From the very beginning Black people resisted slavery by escaping and rebelling in the face of murder and torture. That continued under the Founders Constitution. They and the Abolitionists set up escape routes, and tried every legal route to saving escapees. They rallied, protested, spoke, wrote, appealed to Congress, and demanded freedom and equality. Gradually the movement for freedom became an powerful political force, driven by the principle that all men are created equal. They meant equality in a actual society, not in a hypothetical natural law sense as in the Declaration of Independence, Leaders included Frederick Douglass and William Lloyd Garrison.

Urged on by the Black people and the Abolitionists, the United States government resisted the expansion of slavery into the territories, which the Supreme Court supported in Dred Scott. That led to a war with the Slave States which was won by the United States. A major factor in the victory was the 200,000 Black soldiers who fought and died to end slavery. The victorious United States threw out the governments of the seceding states, forced the enactment of the Reconstruction Amendments, and passed laws to enforce them.
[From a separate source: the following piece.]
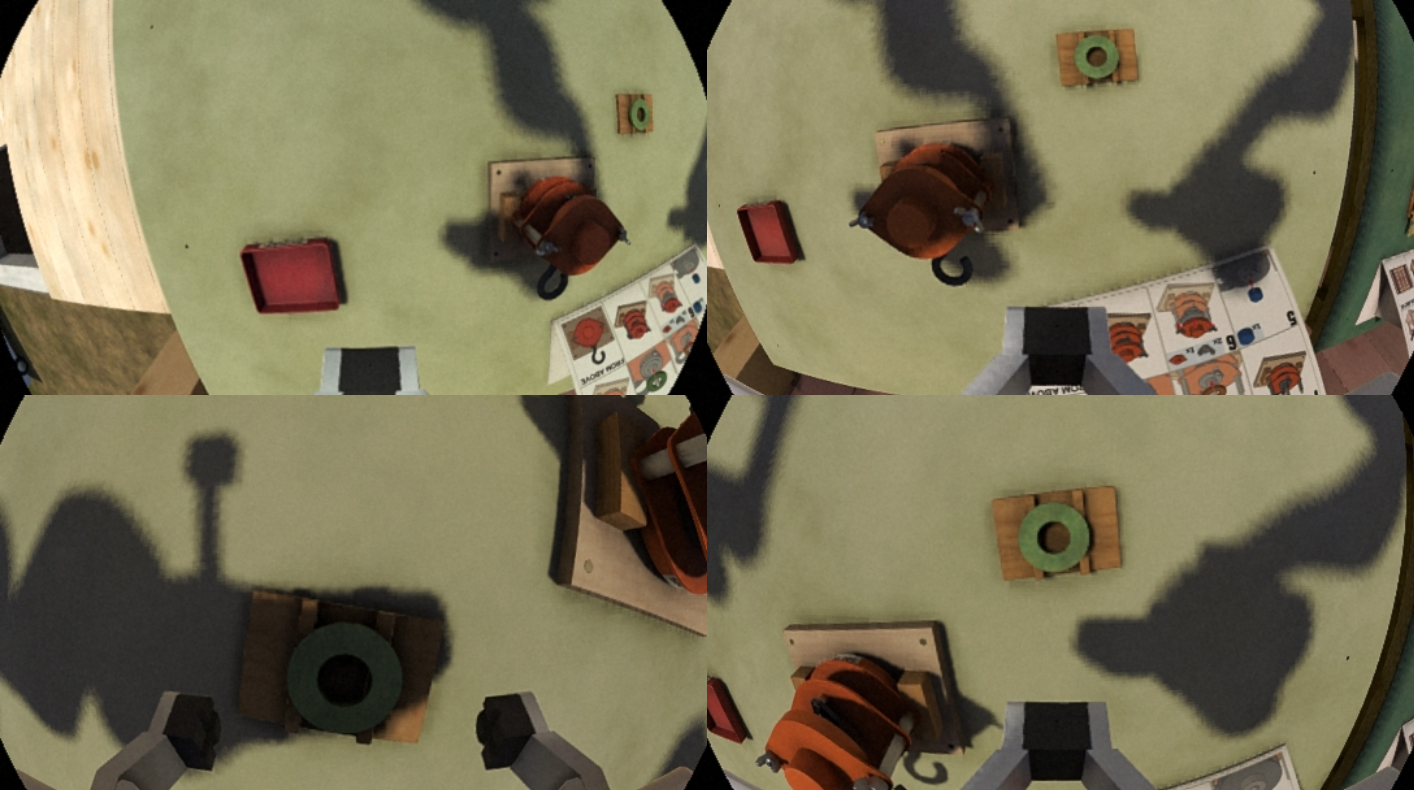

This is called the Second Founding.

The Second Founding recreated the United States under the principles laid out by its Leader, Abraham Lincoln. His most famous statement of these principles is in his Gettysburg Address: the United States is “… conceived in liberty, and dedicated to the proposition that all men are created equal….”

This became our guiding principle. Lincoln told us that we must dedicate ourselves to the principle of equality that the brave men of the United States had died for. He told us we were starting anew with this principle foremost in our minds:

… that this nation, under God, shall have a new birth of freedom — and that government of the people, by the people, for the people shall not perish from the earth.

But not everybody agreed that we were starting over. The secessionists never quit. Their first step was to murder Abraham Lincoln. Then they took power in the former slave states. The Supreme Court gutted the Reconstruction Amendments. That enabled the secessionists and White Supremacists to establish legalized segregation, blessed by the Supreme Court in cases like Plessy v. Ferguson.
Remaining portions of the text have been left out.